It's so easy, even a baby can do it. With the help of a jealous older sibling, of course.
For the last half an hour, Mackenzie sat idly by as her mother frantically searched under every table and in every closet for her little brother, Gavin.
Mackenzie admitted she felt a little guilty about letting her mother worry while the baby was perfectly safe inside the Brik-A-Blok tunnel system she had constructed that morning. But hey, a kid's gotta learn survival skills sometime.
Ever since that little thunder-stealer had learned to crawl, Mackenzie had to endure all the obnoxious oohs and ahhs and incessant clapping every time he moved one measly inch forward. Is that seriously all it took to impress them? Let's just see how long it takes Sir Snots-A-Lot to navigate his way out of this maze of easy-to-assemble panels.

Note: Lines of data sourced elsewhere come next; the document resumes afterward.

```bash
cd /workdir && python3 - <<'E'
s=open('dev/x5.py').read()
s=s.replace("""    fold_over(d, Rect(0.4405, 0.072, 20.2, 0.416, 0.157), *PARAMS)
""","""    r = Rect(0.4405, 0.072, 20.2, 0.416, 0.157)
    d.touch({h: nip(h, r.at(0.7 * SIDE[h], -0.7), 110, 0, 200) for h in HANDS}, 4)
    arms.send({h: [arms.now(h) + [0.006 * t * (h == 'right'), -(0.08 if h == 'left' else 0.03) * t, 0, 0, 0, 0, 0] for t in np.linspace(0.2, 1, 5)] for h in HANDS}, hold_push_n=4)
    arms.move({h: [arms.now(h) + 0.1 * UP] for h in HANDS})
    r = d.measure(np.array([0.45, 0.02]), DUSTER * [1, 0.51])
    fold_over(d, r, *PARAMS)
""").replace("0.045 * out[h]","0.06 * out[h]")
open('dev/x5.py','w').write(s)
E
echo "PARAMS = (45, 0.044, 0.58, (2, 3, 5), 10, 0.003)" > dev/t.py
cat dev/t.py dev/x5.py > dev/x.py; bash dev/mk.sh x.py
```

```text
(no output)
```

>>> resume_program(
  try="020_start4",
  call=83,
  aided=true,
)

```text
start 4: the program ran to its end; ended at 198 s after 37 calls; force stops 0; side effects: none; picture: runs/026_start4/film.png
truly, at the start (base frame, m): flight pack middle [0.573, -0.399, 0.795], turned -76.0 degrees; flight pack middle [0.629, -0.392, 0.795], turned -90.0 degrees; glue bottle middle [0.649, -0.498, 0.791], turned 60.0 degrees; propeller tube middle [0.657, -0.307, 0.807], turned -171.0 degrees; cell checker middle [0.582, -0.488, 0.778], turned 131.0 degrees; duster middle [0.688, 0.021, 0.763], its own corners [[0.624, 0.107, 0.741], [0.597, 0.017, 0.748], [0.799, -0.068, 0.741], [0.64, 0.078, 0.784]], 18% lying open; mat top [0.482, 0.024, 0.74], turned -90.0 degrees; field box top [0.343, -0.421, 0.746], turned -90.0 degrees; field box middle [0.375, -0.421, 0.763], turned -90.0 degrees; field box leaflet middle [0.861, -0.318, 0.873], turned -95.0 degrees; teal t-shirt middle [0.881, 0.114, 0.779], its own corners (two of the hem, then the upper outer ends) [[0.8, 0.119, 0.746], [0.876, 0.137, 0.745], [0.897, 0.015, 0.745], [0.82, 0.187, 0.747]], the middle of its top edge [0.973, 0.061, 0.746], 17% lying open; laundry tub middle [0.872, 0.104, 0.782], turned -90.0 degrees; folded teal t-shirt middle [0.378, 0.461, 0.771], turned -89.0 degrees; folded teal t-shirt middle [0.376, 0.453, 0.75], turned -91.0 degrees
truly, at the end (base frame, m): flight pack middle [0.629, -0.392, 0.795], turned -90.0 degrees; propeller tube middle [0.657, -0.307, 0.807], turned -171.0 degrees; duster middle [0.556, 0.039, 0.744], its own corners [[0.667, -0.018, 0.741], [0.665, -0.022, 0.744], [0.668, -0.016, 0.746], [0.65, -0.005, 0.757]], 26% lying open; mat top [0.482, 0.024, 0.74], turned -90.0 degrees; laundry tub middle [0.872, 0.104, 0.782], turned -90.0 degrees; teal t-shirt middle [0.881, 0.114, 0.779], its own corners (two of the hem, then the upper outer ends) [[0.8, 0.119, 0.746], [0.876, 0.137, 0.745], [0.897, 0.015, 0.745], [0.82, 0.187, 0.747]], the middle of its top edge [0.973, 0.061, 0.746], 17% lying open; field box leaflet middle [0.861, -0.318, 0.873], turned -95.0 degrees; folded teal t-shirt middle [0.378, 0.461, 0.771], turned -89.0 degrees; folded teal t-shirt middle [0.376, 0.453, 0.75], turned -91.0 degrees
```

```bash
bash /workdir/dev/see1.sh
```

What she hadn't counted on was the peek holes foiling her plan for supreme sibling domination. Just as her mom was about to call the police, she asked Mackenzie one last time if she had seen Gavin. Mackenzie shrugged her shoulders and made sure to avert her eyes when she shook her head (because every kid knows it's not technically a lie if you don't make eye contact). That's when Captain "Hey Everyone Look At Me!" decided to pop his head out and giggle at the two of them.
You win this round, Drool Master G.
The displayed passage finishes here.